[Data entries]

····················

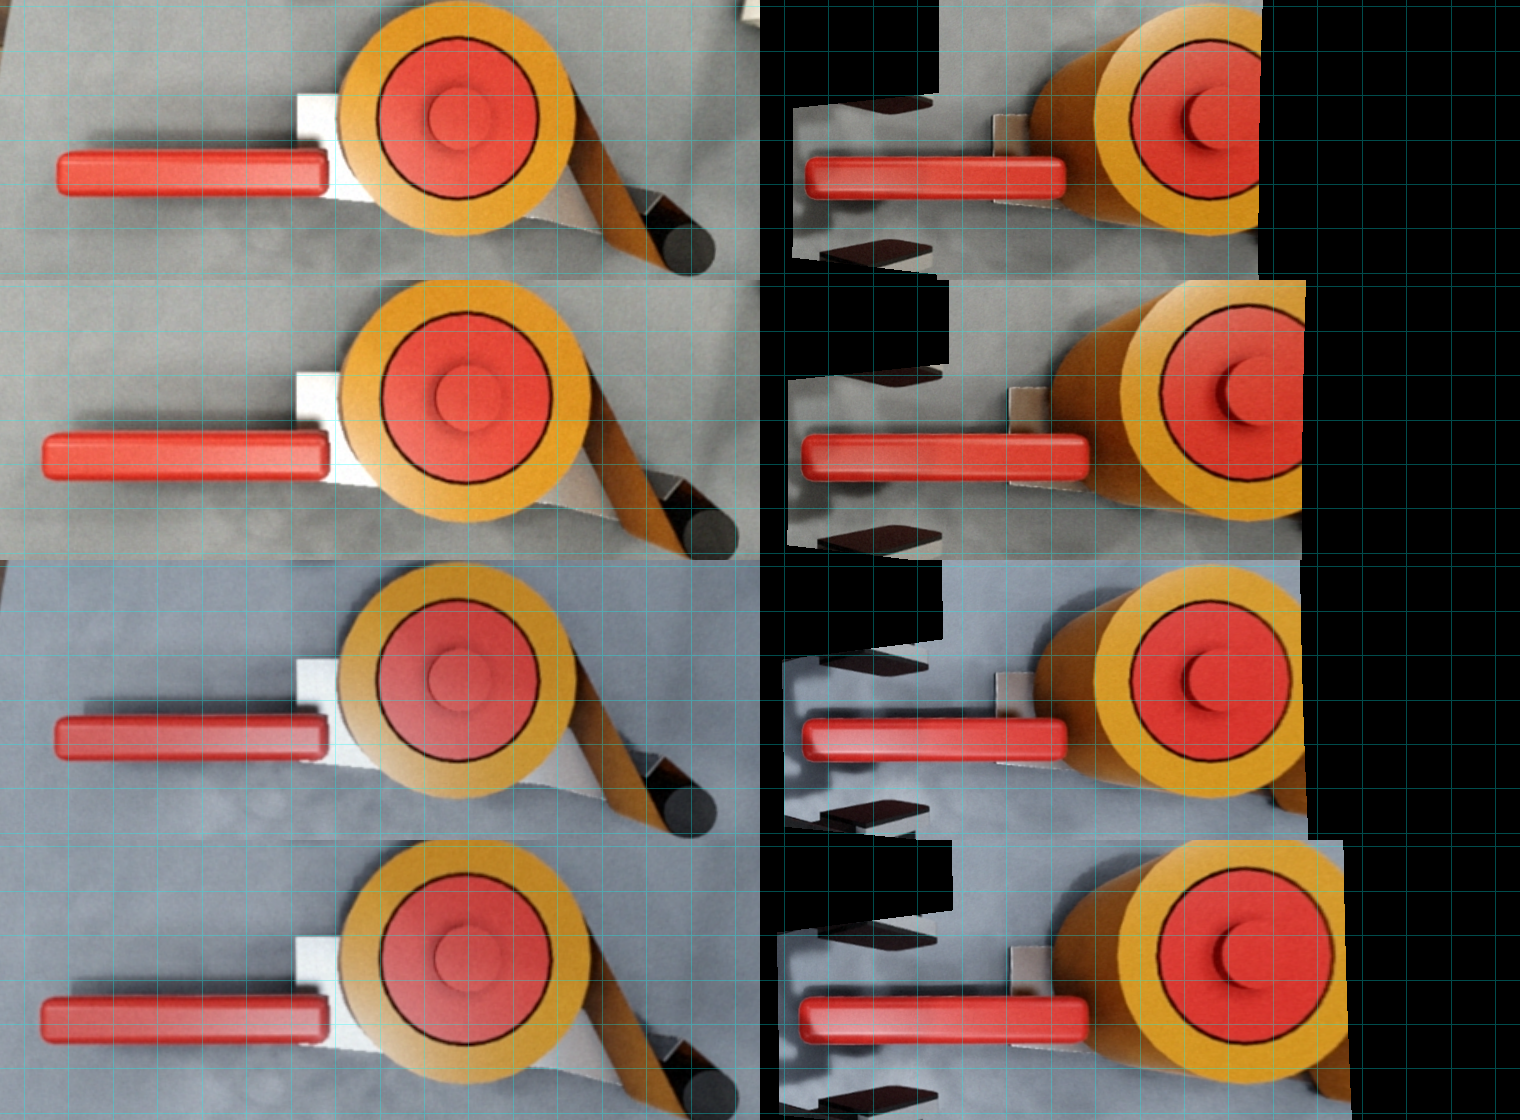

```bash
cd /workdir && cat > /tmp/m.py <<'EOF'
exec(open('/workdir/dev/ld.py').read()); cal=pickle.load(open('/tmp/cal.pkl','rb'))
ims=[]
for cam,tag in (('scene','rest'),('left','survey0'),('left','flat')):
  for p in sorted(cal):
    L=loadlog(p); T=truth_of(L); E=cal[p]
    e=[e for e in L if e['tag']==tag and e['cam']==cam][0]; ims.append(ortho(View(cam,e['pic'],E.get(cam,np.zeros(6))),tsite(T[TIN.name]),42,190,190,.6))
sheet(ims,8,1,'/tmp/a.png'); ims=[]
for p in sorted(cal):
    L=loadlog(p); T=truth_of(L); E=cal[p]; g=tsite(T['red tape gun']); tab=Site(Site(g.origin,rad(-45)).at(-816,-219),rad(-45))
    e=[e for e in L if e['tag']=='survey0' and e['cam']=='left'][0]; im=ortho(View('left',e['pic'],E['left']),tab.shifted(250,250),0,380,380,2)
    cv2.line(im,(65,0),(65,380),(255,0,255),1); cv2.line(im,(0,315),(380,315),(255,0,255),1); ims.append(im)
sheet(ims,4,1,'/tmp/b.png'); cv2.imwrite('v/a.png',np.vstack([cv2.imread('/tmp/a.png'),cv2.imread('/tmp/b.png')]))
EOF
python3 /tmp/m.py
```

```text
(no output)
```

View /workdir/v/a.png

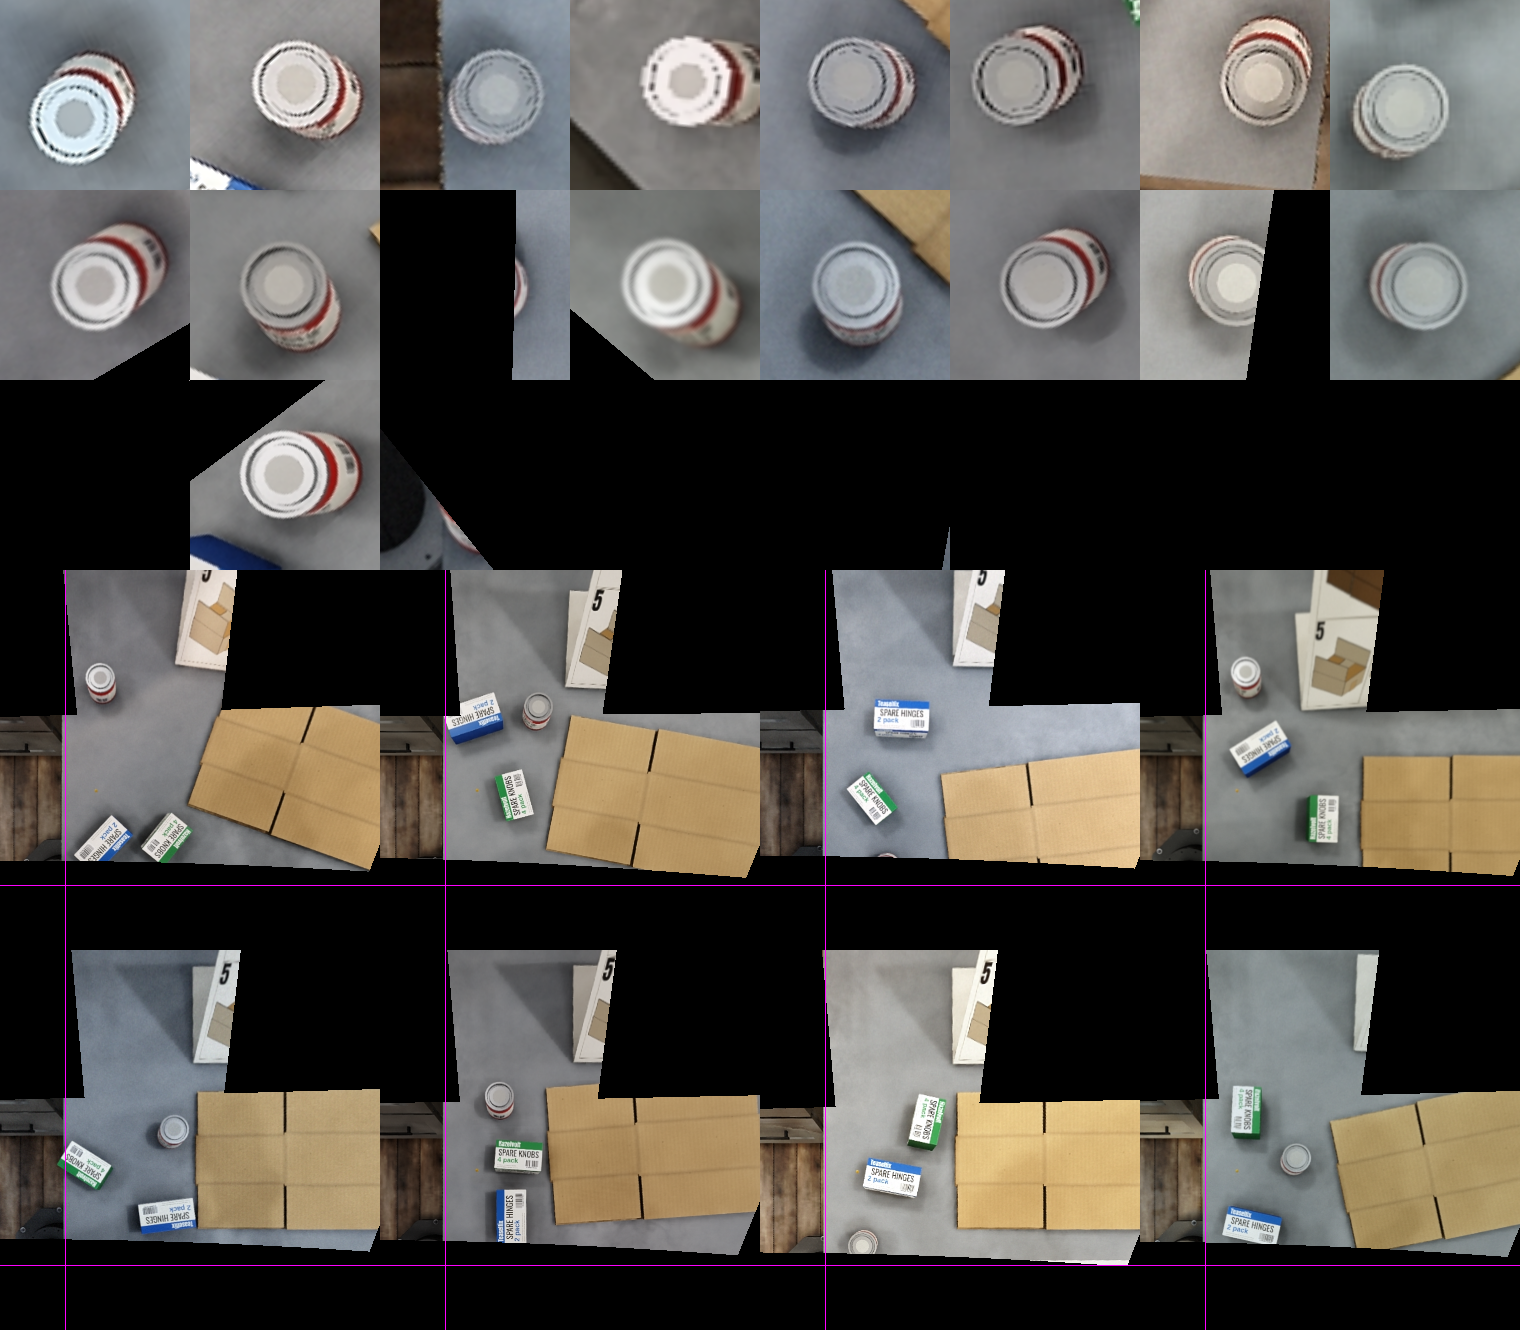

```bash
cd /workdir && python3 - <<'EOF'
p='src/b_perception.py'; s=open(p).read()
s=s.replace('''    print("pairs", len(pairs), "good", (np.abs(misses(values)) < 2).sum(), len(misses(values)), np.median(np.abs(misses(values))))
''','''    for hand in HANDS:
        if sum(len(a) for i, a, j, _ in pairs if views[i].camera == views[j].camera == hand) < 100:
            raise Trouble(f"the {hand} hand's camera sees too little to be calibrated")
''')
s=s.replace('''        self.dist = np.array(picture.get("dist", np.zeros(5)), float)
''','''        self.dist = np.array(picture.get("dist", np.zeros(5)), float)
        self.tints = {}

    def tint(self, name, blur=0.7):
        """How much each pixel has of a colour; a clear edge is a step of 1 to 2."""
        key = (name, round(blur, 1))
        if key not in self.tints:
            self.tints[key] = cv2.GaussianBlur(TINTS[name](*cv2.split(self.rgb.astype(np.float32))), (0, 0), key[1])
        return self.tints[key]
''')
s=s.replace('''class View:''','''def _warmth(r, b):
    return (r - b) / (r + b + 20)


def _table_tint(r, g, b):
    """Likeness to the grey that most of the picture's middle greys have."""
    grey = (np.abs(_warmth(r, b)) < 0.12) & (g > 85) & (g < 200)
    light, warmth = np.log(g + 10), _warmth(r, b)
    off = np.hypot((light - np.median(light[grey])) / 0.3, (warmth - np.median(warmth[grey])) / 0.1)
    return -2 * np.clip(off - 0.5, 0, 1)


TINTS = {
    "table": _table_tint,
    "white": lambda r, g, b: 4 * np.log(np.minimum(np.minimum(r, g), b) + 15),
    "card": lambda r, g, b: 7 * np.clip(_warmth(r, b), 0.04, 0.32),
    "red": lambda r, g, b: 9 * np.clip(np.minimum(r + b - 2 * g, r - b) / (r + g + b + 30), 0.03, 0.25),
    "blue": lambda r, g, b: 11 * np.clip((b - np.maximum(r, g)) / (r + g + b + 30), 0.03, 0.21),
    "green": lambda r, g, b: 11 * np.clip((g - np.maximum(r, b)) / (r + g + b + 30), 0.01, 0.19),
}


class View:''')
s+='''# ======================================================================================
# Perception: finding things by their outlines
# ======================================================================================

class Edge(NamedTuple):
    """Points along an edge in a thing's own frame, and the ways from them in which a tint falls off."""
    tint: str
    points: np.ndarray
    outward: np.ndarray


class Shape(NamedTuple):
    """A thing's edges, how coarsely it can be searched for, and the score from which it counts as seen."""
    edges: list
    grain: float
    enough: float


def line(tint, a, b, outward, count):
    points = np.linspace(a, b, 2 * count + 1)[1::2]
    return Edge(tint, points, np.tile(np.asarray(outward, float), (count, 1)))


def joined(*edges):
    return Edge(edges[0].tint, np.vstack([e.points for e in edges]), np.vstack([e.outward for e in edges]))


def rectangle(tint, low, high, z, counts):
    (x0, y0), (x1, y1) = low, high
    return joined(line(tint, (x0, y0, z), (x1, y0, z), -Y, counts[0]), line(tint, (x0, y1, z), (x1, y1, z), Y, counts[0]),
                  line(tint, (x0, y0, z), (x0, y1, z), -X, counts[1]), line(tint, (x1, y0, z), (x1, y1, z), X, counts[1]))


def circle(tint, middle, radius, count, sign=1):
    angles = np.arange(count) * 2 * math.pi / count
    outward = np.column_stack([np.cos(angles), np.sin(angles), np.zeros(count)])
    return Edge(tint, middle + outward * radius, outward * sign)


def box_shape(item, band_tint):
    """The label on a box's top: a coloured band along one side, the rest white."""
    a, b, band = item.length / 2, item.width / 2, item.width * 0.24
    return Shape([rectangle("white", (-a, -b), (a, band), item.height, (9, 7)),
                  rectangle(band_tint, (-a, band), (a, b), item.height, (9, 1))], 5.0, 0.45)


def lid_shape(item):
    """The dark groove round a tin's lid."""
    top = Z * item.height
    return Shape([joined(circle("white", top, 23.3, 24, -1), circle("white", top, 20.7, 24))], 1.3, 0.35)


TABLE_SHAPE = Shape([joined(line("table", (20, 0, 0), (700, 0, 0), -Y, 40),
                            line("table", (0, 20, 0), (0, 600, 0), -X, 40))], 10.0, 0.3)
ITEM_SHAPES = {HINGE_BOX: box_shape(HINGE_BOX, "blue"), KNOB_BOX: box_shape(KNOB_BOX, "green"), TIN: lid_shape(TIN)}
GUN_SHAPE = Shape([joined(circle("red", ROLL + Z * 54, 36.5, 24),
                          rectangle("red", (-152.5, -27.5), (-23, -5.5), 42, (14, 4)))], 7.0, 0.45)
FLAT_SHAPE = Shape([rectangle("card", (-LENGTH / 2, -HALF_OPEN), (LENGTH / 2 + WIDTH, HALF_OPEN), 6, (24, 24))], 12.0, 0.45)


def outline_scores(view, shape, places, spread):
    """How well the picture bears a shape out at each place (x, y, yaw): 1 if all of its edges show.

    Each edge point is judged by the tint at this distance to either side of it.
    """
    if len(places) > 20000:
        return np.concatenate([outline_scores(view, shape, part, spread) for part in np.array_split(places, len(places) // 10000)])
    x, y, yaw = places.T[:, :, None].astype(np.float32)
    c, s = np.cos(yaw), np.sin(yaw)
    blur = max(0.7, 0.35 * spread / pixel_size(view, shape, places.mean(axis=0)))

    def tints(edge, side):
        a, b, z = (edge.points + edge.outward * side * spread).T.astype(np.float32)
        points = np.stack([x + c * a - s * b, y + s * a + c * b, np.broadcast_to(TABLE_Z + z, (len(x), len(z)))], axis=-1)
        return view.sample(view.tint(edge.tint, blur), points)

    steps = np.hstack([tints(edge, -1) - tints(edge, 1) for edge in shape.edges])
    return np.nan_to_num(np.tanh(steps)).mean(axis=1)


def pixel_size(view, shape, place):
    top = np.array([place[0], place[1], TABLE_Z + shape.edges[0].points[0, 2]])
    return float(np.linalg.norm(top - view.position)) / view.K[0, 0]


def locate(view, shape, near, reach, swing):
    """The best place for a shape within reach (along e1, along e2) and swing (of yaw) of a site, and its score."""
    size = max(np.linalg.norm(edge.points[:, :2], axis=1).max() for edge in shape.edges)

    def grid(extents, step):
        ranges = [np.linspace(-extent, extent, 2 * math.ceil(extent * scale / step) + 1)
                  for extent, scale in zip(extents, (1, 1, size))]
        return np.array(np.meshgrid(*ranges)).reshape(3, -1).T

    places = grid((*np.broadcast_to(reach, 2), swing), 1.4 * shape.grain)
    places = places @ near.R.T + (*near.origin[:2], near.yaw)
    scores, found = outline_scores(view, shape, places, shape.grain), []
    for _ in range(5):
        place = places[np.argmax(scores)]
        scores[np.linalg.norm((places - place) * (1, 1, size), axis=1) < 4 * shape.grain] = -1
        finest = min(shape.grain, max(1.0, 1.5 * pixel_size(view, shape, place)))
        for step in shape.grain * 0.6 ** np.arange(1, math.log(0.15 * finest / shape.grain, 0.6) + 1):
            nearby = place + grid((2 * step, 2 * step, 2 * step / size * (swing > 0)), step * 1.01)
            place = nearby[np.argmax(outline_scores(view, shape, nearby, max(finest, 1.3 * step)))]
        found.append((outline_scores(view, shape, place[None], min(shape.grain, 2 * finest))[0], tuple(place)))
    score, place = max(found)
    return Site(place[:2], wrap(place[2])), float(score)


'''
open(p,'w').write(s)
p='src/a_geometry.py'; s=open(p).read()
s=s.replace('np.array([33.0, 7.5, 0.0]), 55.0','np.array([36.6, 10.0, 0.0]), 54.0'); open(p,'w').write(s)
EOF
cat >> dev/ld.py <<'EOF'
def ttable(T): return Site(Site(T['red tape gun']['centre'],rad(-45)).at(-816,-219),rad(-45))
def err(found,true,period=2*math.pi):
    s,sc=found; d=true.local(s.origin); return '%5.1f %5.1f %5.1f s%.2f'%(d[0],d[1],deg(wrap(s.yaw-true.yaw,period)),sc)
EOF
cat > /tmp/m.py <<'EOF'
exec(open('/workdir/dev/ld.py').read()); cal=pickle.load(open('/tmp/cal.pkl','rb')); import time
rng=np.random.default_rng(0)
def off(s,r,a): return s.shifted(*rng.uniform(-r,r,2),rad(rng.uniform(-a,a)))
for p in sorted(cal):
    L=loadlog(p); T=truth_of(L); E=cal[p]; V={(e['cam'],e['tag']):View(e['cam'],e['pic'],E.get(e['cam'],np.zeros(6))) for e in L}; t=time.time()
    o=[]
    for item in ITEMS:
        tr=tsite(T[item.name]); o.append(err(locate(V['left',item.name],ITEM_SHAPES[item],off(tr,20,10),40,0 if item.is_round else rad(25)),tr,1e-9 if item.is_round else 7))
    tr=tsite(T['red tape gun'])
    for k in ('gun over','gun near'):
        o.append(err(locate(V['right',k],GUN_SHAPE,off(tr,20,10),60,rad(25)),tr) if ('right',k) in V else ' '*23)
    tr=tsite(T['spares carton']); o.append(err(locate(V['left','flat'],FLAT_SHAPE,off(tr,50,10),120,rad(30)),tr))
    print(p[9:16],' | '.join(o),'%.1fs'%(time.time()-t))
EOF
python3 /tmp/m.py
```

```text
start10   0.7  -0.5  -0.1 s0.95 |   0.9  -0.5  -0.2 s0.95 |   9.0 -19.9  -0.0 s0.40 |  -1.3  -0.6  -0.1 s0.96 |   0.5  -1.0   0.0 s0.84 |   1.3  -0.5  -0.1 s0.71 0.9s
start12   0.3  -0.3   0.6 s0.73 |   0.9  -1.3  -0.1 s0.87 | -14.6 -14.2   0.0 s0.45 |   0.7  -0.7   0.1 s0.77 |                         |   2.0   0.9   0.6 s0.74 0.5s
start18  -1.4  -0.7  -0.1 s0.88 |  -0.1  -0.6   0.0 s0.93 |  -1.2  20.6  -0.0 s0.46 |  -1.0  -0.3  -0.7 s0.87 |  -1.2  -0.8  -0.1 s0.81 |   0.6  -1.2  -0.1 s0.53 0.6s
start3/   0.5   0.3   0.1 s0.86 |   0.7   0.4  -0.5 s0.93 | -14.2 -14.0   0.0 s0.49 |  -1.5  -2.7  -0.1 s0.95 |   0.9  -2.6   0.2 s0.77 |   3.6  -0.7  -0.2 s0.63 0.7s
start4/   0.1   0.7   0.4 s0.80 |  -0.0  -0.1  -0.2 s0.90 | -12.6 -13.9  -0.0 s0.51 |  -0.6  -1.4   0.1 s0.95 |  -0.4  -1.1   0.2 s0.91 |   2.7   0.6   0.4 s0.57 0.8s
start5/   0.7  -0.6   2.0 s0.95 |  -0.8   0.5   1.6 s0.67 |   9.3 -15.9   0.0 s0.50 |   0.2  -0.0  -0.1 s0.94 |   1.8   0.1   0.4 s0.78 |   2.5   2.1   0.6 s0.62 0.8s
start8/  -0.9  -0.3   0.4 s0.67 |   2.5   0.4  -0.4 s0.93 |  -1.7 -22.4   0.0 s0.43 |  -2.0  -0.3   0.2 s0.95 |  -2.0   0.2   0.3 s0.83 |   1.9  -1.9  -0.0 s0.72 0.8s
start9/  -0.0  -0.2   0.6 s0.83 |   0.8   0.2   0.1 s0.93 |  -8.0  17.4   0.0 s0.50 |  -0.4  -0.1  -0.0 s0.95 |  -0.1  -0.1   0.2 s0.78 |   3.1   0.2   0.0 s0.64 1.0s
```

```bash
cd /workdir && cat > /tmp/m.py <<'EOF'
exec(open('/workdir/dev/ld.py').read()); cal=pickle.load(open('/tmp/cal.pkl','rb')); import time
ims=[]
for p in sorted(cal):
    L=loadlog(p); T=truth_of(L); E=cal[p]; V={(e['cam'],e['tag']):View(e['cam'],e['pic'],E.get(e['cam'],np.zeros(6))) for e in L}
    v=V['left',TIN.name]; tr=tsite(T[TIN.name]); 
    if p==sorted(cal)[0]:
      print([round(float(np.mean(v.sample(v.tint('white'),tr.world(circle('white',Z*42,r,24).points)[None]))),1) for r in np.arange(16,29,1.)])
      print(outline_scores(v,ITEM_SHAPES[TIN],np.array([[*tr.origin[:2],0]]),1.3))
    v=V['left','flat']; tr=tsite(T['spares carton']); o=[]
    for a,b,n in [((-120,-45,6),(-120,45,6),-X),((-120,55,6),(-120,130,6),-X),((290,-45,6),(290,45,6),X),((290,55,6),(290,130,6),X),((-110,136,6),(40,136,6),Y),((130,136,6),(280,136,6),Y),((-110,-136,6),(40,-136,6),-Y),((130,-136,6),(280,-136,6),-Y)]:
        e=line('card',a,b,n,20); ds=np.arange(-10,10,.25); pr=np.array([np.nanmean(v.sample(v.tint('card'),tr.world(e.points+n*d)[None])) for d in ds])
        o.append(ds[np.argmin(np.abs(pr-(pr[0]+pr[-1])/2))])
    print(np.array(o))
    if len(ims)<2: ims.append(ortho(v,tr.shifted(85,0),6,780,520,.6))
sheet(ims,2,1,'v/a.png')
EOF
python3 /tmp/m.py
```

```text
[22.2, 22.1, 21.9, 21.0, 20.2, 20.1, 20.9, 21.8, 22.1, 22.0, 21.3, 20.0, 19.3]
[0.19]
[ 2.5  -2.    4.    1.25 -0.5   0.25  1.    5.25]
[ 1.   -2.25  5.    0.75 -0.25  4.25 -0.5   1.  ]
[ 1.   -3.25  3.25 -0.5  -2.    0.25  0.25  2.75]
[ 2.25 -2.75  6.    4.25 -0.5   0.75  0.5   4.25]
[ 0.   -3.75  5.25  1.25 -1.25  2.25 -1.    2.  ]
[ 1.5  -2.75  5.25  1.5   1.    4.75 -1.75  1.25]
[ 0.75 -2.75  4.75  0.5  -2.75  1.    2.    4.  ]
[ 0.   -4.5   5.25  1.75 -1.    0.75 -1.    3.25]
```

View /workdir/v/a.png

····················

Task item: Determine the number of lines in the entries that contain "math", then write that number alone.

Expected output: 4